A J Frost:
1 I shall now give my decision in the above income tax appeal from an assessment pertaining to the 1971 taxation year, wherein the Minister of National Revenue assessed the appellant on his share of profits realized on the sale of an apartment building.
2 The appeals of Murray Armel, Joseph C Goldenberg and Gordon Atlin were heard, together with this appeal, on common evidence.
3 The appellant is a barrister and solicitor carrying on the practice of law as a partner in the law firm of Atlin, Goldenberg, Cohen, Gamble & Armel. In 1967, the appellant and his law partners, for an outlay of $6,333, acquired a one-third interest in St Clair & Warren Road Construction Company, a partnership engaged in the construction of an 80-suite apartment. The cost of the building was $1,164,864. In 1971, the said building was sold at a profit of $235,281 of which $7,842.71 was the personal share of the appellant.
4 The question at issue in this appeal is one of leverage: Did the highly leveraged position of the taxpayer affect the appellant's tax status under the appropriate provisions of the Income Tax Act?
5 A taxpayer may be classified as a trader, a speculator or an investor, depending on his moves and the nature of the market in which he operates. An investor normally invests his money for security and income and the prospect of income. He may switch his investments from time to time, having regard for market conditions and the inherent strength or weakness of his individual holdings. He invests to preserve the purchasing power of his dollars, which simply means that if he is prudent he aims to make capital gains. He wants his capital to generate more capital as well as income. These are the facts of life under today's changing economic conditions.
6 A trader usually engages in the sort of dealing which is normally carried on by those actively engaged in the particular market in which the taxpayer makes his moves.

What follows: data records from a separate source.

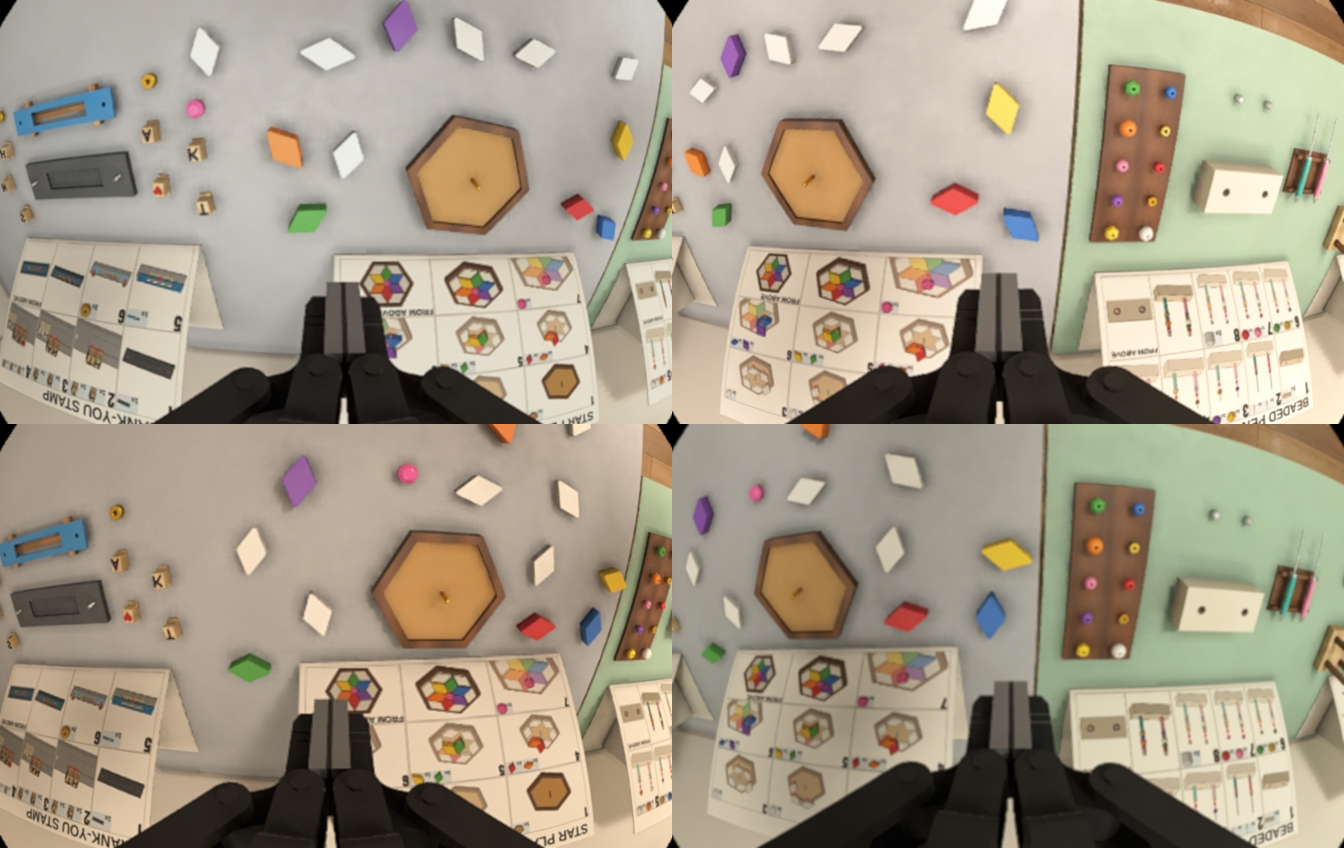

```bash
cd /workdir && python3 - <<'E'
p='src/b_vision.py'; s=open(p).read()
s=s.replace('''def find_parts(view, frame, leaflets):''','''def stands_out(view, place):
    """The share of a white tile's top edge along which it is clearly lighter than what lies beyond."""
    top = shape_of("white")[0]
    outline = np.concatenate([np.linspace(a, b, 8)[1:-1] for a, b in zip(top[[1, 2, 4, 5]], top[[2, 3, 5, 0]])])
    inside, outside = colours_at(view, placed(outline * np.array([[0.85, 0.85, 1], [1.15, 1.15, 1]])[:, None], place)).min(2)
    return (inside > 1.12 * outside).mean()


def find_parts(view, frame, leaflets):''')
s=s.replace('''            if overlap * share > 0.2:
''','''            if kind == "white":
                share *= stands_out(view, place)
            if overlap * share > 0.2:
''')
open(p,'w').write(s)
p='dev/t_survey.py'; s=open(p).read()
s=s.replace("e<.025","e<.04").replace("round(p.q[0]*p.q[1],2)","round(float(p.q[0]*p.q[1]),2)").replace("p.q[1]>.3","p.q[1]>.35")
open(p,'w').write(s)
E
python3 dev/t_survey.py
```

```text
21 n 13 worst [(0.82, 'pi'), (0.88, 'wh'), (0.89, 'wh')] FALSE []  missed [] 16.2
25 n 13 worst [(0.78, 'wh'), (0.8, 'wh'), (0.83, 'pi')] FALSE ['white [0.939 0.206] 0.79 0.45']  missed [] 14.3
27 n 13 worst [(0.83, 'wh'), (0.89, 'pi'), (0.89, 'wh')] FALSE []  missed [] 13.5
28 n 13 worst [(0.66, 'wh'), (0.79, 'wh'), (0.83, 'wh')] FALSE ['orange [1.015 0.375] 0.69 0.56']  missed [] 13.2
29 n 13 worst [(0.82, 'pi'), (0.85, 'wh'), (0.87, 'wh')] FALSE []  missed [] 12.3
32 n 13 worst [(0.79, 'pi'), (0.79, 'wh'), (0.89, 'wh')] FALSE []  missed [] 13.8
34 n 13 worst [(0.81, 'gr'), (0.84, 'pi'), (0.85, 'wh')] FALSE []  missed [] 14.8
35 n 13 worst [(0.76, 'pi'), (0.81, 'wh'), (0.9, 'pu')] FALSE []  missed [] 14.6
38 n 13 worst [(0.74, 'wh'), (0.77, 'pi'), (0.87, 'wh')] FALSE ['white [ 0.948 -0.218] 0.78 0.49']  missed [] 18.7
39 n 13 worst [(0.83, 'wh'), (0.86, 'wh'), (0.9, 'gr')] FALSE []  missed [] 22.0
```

The case of Irrigation Industries Limited v Minister of National Revenue, [1962] S.C.R. 346, [1962] C.T.C. 215, 62 D.T.C. 1131, stands for the general proposition that the action must suit the market. In other words, the Board cannot properly categorize a taxpayer as a trader, investor or speculator without having regard for his activities and the criteria of the market place in which he places his bids.
7 The final category is that of the speculator. A speculator is an adventurer who often uses borrowed funds to achieve his purposes. Although the speculator may use his own funds entirely, leverage is not infrequently the hallmark of his activity or activities. Leverage exists when the profit to be realized on a large amount of money is controlled by a small deposit. Leverage is the power to push profits thereby enhancing potential gains. As in physics, the power of a lever depends on where the fulcrum is placed.
8 The appellant, a barrister who argued his own case, submitted that one of the basic principles behind the investment of funds was “to invest as little as possible to make as much as possible”. This, in my opinion, is bold business, and contrary to sound investment principles.
9 On the evidence adduced, I find that no aspect of this appeal is unfavourable to the appellant except the highly leveraged position of the partnership of over 50:1, which, in my view, characterizes the appellant's share of the profit realized from the sale of the Warren Road apartment building as a taxable gain under paragraph 139(1)(e) of the Income Tax Act.